Choguel Maïga s’est toujours montré très critique vis-à-vis de l’accord pour la paix et la réconciliation, signé en 2015. En 2019, il déclarait que celui-ci devait « être renégocié » et il exhortait la communauté internationale d’en avoir « le courage ». Pour apaiser les esprits tout en rassurant les partisans de l’accord, c’est en sa présence que le président Assimi Goïta a reçu une délégation de la Coordination des mouvements de l’Azawad (CMA), le 2 juin dernier. « Nous n’avons rien contre Choguel Maïga et respectons ses opinions. Notre unique préoccupation, c’est le respect de la feuille de route et de la charte de la transition », confie un responsable de la CMA.

• Volte-face

« Nous avons aujourd’hui un gouvernement de militaires, composé de militaires et de civils nommés par les militaires, dénonçait-il en septembre dernier. Le M5-RFP ne peut pas se rendre complice de l’installation d’un régime militaire. » À Bamako, son choix d’accepter de travailler avec l’ex-junte alors qu’il a refusé de coopérer avec le gouvernement de Moctar Ouane fait grincer des dents.

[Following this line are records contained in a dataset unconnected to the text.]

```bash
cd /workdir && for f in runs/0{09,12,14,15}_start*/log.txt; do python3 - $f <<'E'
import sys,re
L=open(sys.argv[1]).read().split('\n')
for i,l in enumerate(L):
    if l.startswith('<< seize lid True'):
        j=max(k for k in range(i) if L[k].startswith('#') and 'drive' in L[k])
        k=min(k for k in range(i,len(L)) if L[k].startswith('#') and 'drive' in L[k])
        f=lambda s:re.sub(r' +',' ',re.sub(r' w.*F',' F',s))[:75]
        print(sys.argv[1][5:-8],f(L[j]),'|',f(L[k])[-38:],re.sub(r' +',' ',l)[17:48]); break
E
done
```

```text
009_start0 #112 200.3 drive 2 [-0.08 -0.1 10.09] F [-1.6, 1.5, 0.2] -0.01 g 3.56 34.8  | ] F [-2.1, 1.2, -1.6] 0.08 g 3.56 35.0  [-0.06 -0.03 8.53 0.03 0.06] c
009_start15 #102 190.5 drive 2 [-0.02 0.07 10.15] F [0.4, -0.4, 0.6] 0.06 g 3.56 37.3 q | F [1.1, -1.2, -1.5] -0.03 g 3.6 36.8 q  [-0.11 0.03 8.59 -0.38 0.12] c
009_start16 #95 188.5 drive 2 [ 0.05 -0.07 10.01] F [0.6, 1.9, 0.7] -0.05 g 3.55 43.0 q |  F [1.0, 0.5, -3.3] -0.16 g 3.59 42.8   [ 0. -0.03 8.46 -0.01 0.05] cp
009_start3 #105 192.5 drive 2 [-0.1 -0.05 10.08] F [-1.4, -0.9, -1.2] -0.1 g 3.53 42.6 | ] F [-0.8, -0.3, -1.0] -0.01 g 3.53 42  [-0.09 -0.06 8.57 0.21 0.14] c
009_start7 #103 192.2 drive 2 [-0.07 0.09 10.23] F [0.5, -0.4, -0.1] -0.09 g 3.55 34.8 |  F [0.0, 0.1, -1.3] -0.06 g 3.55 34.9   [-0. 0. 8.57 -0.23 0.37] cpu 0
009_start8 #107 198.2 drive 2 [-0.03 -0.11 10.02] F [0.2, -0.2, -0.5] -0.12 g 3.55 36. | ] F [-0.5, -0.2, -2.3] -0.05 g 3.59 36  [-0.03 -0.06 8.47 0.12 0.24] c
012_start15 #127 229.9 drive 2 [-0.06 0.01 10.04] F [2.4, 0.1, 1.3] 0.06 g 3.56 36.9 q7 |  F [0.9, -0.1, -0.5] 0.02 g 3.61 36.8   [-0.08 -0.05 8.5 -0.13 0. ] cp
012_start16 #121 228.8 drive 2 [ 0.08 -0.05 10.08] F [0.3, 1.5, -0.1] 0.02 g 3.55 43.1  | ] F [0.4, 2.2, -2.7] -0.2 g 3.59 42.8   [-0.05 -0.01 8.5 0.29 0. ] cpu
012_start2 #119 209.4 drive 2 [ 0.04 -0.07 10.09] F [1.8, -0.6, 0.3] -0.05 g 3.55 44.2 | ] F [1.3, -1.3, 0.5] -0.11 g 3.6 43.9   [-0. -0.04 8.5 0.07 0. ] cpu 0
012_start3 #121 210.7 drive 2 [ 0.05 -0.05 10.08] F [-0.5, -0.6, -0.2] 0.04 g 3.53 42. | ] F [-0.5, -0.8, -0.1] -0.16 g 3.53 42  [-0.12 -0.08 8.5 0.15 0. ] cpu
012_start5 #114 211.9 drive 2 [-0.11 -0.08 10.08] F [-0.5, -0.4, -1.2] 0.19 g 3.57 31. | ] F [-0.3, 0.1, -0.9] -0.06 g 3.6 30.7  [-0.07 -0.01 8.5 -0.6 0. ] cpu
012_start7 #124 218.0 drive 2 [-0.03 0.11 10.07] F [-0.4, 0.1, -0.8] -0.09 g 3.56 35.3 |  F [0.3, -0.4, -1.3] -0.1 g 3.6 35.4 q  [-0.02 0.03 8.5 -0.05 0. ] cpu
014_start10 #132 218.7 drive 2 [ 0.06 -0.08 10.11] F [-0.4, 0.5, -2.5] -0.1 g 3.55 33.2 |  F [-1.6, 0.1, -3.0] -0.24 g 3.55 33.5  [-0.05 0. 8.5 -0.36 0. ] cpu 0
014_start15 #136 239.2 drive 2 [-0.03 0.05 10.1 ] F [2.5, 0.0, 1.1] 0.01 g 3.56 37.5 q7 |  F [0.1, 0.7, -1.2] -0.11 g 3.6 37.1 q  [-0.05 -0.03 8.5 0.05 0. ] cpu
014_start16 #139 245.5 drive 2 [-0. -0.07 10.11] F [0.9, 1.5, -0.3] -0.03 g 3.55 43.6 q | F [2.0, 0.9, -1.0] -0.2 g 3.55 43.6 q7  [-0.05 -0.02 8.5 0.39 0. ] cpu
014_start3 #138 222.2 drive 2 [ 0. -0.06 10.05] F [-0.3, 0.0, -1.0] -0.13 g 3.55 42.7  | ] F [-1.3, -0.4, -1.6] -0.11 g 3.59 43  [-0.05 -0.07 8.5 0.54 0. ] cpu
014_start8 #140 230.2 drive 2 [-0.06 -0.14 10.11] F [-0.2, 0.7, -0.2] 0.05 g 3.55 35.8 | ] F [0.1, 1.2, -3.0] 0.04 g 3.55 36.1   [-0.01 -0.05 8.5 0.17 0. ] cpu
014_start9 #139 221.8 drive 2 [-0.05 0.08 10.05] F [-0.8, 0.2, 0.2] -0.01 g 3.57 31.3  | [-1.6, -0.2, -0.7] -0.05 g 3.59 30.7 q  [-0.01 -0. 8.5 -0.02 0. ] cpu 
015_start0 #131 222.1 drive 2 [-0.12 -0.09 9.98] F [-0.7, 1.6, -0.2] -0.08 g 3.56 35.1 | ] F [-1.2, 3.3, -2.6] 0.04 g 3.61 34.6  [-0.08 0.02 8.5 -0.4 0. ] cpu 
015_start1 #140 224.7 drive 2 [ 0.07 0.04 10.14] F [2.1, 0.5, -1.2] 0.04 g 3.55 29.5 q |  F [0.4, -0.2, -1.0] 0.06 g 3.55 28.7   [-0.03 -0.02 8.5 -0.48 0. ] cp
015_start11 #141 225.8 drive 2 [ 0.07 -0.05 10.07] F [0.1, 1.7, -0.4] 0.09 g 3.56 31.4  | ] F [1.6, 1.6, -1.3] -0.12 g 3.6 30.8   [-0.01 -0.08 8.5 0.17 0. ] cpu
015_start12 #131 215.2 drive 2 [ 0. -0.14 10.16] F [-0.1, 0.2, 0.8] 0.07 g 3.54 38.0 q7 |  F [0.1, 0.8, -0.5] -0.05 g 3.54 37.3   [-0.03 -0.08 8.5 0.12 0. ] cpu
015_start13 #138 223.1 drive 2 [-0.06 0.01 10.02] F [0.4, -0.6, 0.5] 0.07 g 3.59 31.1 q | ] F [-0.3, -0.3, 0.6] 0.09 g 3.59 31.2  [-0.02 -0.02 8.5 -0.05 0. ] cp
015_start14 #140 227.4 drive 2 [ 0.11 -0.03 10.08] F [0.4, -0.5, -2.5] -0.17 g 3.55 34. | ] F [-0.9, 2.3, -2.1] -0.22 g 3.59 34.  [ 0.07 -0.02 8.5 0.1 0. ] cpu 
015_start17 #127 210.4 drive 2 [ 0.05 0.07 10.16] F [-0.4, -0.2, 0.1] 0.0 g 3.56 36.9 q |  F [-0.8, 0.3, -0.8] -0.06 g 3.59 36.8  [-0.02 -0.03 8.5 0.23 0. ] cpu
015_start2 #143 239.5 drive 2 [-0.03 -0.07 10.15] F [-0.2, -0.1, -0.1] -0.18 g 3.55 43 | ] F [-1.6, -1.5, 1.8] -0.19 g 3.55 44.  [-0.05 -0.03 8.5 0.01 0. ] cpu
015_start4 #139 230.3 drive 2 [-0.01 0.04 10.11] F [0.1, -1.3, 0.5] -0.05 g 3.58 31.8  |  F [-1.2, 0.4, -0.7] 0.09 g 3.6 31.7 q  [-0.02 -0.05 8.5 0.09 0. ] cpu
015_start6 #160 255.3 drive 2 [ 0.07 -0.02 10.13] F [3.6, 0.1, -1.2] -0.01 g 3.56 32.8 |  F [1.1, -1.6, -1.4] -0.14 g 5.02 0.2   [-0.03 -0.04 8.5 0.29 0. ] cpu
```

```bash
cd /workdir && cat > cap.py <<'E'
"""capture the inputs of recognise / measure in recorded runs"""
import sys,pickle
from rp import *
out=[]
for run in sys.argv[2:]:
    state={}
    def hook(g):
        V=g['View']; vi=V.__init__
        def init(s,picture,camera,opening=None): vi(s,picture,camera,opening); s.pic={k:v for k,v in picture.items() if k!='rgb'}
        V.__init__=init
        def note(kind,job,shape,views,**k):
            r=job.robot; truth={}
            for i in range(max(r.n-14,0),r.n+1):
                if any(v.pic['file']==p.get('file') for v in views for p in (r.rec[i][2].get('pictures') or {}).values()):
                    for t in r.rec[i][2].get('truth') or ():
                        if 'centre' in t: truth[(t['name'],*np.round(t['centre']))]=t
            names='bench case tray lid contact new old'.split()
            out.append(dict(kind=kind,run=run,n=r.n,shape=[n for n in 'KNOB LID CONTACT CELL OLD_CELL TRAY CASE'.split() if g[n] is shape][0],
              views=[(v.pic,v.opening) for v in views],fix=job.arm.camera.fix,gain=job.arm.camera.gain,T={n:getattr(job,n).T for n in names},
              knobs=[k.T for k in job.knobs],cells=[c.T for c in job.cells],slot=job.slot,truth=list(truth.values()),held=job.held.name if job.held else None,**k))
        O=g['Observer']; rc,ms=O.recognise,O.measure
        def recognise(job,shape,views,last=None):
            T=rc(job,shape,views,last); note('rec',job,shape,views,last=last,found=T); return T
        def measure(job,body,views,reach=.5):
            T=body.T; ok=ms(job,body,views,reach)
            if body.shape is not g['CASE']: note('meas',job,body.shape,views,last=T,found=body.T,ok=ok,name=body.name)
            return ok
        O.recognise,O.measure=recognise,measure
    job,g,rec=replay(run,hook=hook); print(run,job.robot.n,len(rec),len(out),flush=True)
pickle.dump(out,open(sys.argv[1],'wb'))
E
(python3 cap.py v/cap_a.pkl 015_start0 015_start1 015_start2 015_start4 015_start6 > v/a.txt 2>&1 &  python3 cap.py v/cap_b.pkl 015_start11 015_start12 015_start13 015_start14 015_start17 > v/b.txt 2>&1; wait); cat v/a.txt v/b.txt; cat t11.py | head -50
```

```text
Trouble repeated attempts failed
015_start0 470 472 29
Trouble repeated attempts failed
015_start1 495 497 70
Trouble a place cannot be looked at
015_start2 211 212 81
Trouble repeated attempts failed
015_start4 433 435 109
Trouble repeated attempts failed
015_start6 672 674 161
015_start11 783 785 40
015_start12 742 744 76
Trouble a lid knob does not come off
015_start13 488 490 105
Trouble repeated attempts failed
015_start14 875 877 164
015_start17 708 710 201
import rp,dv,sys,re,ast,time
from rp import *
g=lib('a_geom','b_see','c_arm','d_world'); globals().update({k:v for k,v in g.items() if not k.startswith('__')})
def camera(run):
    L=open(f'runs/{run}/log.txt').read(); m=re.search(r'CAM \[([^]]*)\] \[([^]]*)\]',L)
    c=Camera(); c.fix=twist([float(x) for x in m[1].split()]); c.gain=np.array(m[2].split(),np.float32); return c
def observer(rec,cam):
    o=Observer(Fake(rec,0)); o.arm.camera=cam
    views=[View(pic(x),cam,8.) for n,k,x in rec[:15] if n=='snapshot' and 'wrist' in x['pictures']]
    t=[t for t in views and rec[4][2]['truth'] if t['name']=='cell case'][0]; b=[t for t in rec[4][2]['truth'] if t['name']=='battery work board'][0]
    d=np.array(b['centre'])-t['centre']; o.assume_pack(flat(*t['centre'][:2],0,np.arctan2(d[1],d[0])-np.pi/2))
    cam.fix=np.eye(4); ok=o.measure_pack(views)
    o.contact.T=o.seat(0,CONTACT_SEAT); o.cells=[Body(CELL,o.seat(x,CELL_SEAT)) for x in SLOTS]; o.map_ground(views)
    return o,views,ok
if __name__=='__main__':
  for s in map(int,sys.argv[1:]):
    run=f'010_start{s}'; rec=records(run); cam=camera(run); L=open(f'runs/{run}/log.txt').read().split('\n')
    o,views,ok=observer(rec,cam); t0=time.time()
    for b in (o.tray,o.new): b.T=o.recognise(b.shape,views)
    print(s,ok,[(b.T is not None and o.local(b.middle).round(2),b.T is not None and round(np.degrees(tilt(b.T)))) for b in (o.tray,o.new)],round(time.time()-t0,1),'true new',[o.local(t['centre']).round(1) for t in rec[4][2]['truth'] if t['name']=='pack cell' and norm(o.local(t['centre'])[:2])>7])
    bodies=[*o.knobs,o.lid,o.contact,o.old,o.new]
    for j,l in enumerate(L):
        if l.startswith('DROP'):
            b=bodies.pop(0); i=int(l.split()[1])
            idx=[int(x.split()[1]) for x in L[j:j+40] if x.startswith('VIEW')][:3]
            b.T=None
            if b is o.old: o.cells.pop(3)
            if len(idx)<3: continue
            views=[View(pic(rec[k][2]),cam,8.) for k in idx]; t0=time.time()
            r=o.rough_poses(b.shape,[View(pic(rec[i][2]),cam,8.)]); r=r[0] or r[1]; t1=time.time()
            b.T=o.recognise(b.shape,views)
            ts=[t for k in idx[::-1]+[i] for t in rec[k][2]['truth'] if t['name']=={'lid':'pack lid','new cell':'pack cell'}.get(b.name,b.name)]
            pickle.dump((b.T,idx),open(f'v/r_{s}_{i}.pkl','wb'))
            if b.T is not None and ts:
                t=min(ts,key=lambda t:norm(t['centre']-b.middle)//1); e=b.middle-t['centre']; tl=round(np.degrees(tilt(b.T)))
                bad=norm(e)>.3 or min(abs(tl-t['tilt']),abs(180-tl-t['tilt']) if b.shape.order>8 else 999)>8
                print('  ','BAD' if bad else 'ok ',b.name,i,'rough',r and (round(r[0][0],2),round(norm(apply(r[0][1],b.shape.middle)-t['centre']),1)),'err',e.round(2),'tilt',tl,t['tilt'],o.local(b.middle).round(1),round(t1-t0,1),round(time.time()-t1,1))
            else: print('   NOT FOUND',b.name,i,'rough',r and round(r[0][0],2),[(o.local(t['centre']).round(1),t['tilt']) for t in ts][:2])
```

Pour certains, sa candidature à la primature souligne l’incohérence du M5 qui, quelques semaines, plus tôt avait déposé une requête auprès de la Cour constitutionnelle pour demander la dissolution du CNT qu’il considérait comme illégitime.

• Soupçons

Dans les arcanes du pouvoir malien, il se murmure encore que si Choguel Maïga a été débarqué de son ministère en 2016, à la faveur d’un remaniement, c’est à cause de soupçons de mauvaise gestion à l’époque où il dirigeait  l’Autorité malienne de régulation des télécommunications et des postes (AMRTP). D’ailleurs, après sa sortie du gouvernement, des inspecteurs ont été envoyés dans les locaux de l’AMRTP à la demande du président IBK et de son Premier ministre, Modibo Keïta. Mais aucune accusation n’a jamais été étayée. Dénonçant une cabale, un ancien collègue ministre affirme que « toute une machine politique a été montée contre lui à l’époque ».

• Rassembleur ?

Si son entourage se réjouit de sa nomination à la primature, certains doutent en coulisses qu’il ait l’envergure politique nécessaire pour le poste et qu’il soit suffisamment rassembleur. « Choguel n’est pas un homme d’État, concède l’un de ses proches. Seul, il ne peut pas mobiliser le peuple. » Il a pourtant été deux fois candidat à la magistrature suprême : en 2002 et en 2018.